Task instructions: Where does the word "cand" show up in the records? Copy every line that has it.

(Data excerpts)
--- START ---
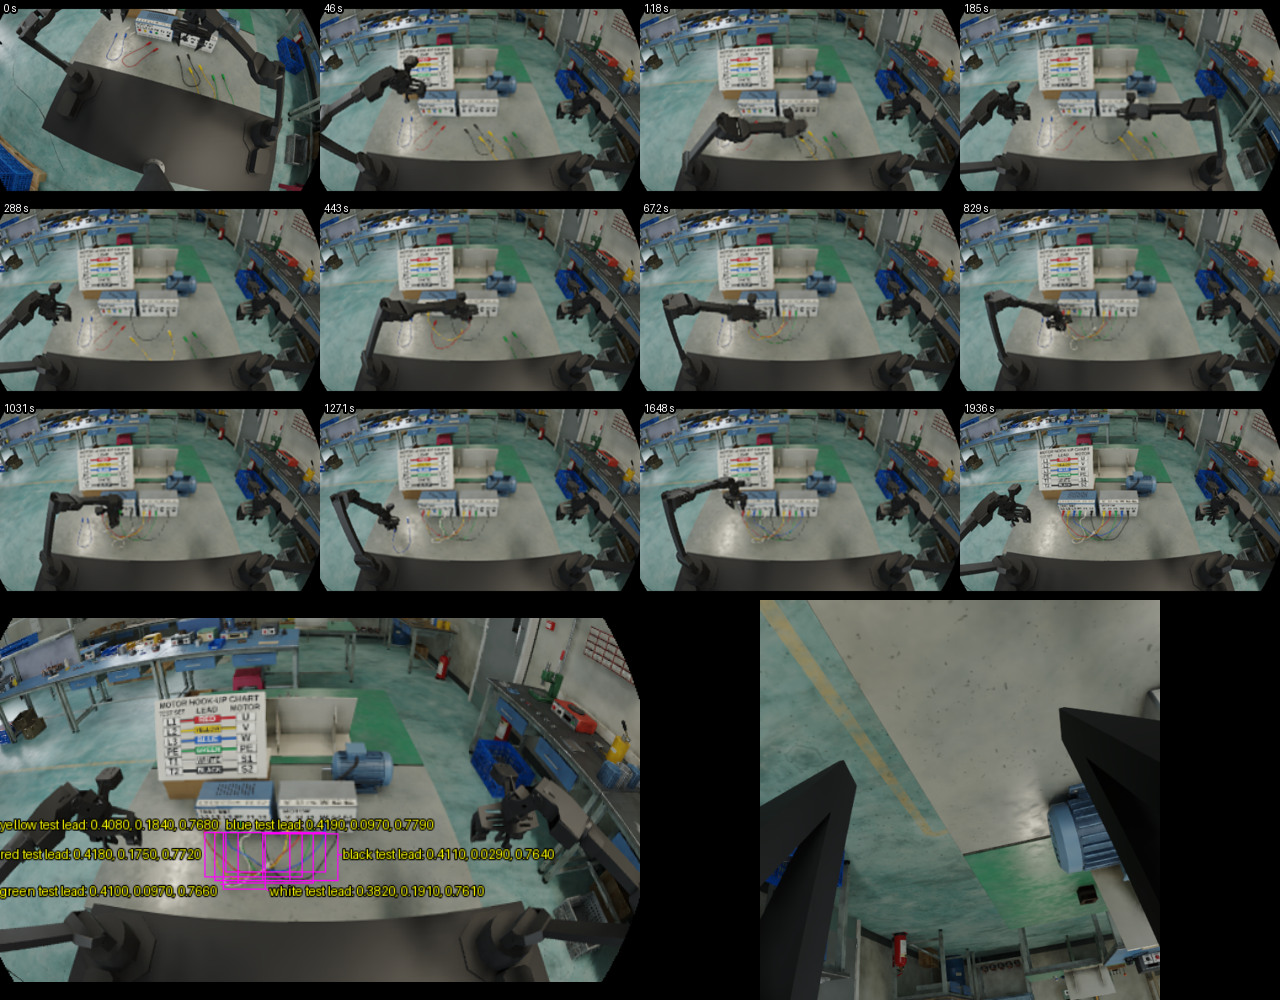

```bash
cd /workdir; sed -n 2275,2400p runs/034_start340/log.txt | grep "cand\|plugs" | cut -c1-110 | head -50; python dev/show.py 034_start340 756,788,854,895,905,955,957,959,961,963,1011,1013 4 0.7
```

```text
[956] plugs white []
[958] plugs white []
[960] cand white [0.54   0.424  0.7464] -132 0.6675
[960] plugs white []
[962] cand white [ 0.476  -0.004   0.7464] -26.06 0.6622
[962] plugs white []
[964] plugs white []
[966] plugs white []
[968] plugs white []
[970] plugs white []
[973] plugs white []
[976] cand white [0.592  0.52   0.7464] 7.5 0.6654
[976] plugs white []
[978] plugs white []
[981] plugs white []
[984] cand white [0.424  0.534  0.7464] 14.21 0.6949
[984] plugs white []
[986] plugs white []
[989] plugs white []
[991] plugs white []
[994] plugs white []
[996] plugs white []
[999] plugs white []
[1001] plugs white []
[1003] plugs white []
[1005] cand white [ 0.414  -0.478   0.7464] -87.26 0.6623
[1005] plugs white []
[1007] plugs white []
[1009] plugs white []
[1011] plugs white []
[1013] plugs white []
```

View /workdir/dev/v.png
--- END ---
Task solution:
cd /workdir; sed -n 2275,2400p runs/034_start340/log.txt | grep "cand\|plugs" | cut -c1-110 | head -50; python dev/show.py 034_start340 756,788,854,895,905,955,957,959,961,963,1011,1013 4 0.7
[960] cand white [0.54   0.424  0.7464] -132 0.6675
[962] cand white [ 0.476  -0.004   0.7464] -26.06 0.6622
[976] cand white [0.592  0.52   0.7464] 7.5 0.6654
[984] cand white [0.424  0.534  0.7464] 14.21 0.6949
[1005] cand white [ 0.414  -0.478   0.7464] -87.26 0.6623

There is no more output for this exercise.